Chef Tatung also deliberately uses “simpol” instead of “simple.” As he writes in the preface, “It’s not a typo. It’s a declaration. Pinas Simpol may sound like a playful nod to the Filipino accent, but its true power lies in its reclamation. By reshaping a borrowed word, this book claims our ownership—turning what was once a caricature into a badge of pride.”

Simpol is redefined: not a lack of sophistication, but a simplicity born of confidence, ingenuity, and soul,” he adds. “To embrace Simpol is to embrace a Filipino way of cooking and living—proud, honest, and distinctly our own.”

And as they say, all good things come in threes. Pinas Simpol is the first entry in a planned trilogy on Filipino food writing, following the tradition of scholars like Doreen Fernandez, Gilda Cordero Fernando, Edilberto Alegre, Felice Sta. Maria, and Ige Ramos.

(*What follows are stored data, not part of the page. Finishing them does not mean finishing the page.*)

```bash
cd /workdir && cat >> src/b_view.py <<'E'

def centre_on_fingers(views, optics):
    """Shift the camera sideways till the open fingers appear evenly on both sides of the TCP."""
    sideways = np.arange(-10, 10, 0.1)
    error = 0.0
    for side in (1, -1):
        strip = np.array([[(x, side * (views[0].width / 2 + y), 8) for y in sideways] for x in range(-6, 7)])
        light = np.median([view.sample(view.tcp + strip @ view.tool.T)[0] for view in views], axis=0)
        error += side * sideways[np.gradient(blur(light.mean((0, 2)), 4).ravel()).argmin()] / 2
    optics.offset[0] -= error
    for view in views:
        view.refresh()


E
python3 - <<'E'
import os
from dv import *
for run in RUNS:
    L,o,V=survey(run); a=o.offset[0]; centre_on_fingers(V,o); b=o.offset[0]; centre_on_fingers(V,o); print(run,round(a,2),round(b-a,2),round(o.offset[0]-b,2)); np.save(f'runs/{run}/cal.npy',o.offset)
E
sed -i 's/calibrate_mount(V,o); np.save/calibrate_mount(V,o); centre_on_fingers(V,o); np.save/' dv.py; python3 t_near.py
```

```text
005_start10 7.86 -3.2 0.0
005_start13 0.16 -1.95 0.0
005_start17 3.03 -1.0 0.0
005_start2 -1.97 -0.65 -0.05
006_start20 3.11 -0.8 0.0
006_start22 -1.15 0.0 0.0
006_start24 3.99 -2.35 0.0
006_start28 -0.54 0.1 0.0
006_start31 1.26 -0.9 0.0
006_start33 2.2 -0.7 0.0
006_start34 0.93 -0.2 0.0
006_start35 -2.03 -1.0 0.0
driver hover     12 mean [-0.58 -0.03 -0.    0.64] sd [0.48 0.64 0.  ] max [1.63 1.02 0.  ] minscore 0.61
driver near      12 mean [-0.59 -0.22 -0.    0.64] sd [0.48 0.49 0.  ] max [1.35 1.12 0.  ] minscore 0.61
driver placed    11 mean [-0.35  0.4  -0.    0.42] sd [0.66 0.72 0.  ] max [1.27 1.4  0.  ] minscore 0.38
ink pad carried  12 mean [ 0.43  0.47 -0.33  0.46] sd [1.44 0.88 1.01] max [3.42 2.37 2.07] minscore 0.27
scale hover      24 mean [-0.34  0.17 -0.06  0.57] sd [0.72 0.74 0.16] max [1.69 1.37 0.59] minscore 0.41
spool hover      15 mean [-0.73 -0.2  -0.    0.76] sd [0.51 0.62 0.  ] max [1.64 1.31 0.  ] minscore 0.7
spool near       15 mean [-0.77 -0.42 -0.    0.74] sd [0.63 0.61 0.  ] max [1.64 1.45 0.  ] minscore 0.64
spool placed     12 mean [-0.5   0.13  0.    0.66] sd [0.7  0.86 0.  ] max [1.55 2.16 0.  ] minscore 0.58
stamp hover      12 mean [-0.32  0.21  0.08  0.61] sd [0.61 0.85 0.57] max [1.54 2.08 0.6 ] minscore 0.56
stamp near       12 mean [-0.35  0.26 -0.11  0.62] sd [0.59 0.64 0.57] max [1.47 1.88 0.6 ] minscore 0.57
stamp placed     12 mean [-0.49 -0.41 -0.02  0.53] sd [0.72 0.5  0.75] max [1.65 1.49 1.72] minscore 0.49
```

“It’s a continuation of the efforts of our earlier scholars,” he said. “Malalim siya na usapan… we attempt to qualify Filipino food, to be able to make it a teachable cuisine on a global setting.”

 

The second book, a “more academic” one with “pure text and no photos,” is already completed and slated for release in the first quarter of 2026. The third book, a “philosophical discourse on Filipino culture and society,” is expected to be finished by the end of that year.

Chef Tatung is also in talks with an international streaming platform to come up with a “proper documentary” on Philippine cuisine anchored on scholarship, not mere anecdotes. It’s one of Chef Tatung’s concrete efforts to further democratize Filipino food.

In his introduction to Pinas Simpol, Chef Tatung says our food rests on a table whose four legs are “Rooted,” “Resilient,” “Respectful,” and “Responsive.” Through this Filipino table, flaws and all, he says there’s always room for more: “The table stretches wider, always ready to welcome what’s next.”